だからアスラナ王国はこの世界で最強と謳われるのだ、とエルクディアに読まされた書物のどこかに記されていた気がする。
「シエラちゃん、こんな話を知ってる? もともと、人間が使っていた言葉は一つだったんだ。だけど人々はやがて争いを始めた。罵り合って傷つけあって、武力でもって相手を制圧しようとした」
それは今でも変わらない。戦争とはそういうものだ。
「そこでね、神はお怒りになった。思いを伝え合う術を持っているのに、それを使おうともしない人間達に。だから神は、もう一度分かり合う努力をさせるために、人々の言葉を分けたって言われてるんだ」
言いながらシルディは祭壇の前に立ち、埃を吹き払って満足そうに口元を吊り上げた。現れたくぼみに指を滑らせ、シエラに構わず独り言を漏らし続ける。
それはどこか別の国の言葉なのだろう。別の国の――というよりも、遥か昔の古代語であるようだ。
分かり合う努力、か。すらすらと歌のように紡がれるシルディの声を聞きつつシエラが思い浮かべたのは、金髪の騎士だった。
穏やかに笑い、ときどき怒り、そのあと決まって優しく頭を撫でてくる。あの穏やかな声に名を呼ばれるとふわりと心が軽くなる気がした。
彼はこちらが思っていることを汲み取ってくれている。それは分かってくれている、と言ってもいいだろう。
では、こちらは?
名はエルクディア。王都騎士団の総隊長を統べる男で、竜騎士と呼ばれている。闊達に笑い、力強く支え、優しいけれどほんの一瞬血が凍るような表情さえ見せる。それがなんなのか、さっぱり分からない。
結局のところ、自分は彼のことをなにも知らないのだ。優しい穏やかな顔ばかり見て、血を浴びて戦場を駆ける様を見ようともしなかった。見たくないとすら思う。
つきり。よく分からない痛みが胸に刺さる。
「ぼんやりしてるね」とシルディが声を掛けてきたときにはもう既に痛みは消え、手のひらから砂粒が零れ落ちていくような寂寞だけが残っていた。
こちらに移動してきていたリースが祭壇をじっと見つめているのに気づき、読めるのかと尋ねてみる。返ってきたのは肯定とも否定とも取れる曖昧な一瞥のみで、彼とは分かり合う以前の問題だ。
歌のように続いていたシルディの声がふつりとやんだ。何度も頭を捻っているが、どうにも解読できないらしい。

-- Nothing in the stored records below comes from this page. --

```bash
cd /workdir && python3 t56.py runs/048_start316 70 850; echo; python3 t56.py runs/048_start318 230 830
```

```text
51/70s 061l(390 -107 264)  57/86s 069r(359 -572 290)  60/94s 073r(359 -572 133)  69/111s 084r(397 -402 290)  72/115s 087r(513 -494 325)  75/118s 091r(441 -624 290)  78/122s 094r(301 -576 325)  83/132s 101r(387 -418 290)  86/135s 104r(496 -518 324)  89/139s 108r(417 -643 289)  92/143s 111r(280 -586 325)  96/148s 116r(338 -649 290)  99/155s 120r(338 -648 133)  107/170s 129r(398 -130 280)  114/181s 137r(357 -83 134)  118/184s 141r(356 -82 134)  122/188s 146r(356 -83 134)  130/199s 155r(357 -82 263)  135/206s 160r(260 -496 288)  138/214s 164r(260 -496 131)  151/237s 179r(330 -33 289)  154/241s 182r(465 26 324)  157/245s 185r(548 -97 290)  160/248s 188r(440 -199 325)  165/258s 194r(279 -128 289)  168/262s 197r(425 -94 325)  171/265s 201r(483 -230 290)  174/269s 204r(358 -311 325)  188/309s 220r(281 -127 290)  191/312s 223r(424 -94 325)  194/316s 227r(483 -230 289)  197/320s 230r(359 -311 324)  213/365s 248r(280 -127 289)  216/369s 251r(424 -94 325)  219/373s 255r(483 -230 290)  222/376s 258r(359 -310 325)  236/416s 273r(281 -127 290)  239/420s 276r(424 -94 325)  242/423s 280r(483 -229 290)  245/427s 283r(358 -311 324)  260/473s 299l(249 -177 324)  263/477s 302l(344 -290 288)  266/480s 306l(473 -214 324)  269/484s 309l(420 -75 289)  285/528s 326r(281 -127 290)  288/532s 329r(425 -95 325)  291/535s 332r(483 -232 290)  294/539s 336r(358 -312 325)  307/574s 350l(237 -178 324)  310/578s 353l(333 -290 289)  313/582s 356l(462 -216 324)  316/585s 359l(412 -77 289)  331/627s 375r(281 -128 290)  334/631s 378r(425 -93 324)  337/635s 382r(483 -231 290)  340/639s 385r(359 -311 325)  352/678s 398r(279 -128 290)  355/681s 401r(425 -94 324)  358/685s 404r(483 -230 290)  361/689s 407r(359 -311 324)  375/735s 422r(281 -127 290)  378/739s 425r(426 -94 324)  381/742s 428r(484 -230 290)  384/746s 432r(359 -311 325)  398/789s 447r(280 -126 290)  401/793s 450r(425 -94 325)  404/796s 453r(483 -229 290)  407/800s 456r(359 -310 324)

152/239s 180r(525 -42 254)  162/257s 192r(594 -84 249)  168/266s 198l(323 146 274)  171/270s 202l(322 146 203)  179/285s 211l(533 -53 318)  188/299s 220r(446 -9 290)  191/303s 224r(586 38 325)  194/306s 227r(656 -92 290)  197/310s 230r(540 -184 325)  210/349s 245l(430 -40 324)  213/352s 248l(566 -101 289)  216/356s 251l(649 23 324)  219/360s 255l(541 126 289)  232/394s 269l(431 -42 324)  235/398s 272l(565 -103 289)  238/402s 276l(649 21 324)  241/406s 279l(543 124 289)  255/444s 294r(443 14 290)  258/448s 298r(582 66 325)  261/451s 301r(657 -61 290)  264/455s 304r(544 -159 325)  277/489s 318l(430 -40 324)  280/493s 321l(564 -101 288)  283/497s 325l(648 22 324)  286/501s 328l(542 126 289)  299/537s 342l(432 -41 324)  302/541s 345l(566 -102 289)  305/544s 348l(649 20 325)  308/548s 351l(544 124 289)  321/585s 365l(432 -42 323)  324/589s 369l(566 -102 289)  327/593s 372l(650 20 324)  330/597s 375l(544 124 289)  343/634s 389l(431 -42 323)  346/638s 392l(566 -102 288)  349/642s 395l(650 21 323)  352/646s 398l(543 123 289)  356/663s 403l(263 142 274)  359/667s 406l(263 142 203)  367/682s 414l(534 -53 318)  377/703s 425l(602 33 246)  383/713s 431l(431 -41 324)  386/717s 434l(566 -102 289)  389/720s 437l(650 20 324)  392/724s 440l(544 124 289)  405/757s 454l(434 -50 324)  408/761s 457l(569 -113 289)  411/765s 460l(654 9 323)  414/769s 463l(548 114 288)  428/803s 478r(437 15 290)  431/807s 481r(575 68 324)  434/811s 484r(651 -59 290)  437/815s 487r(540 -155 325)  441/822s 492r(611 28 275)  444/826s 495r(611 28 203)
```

「うーん、この先はちょっと様式が変わってるから読めないな。アビシュメリナの古代語とはまた別物みたいだ」
「同じ祭壇に彫られているのに?」
「ほら、ここ。継ぎ目があるでしょ? この暗さじゃどっちが新しいのか分からないけど、別の石版を繋ぎ合わせたものなんだよ、これ。なんのためにしたのかは分からないけど……」
「ここまでは読めたんだけど……」と言いつつシルディがなぞった刻み込まれた文字は、シエラからしてみればただの装飾にしか見えない。
へにょりと線が踊り、ところどころに鳥に似た絵さえある。これをどうやって読んだというのか不思議なものだ。
ほえほえ王子と言われつつも、やはり高等教育を受けてきたのだろう。どこか知的に映る横顔を見やり、小さく息をついた。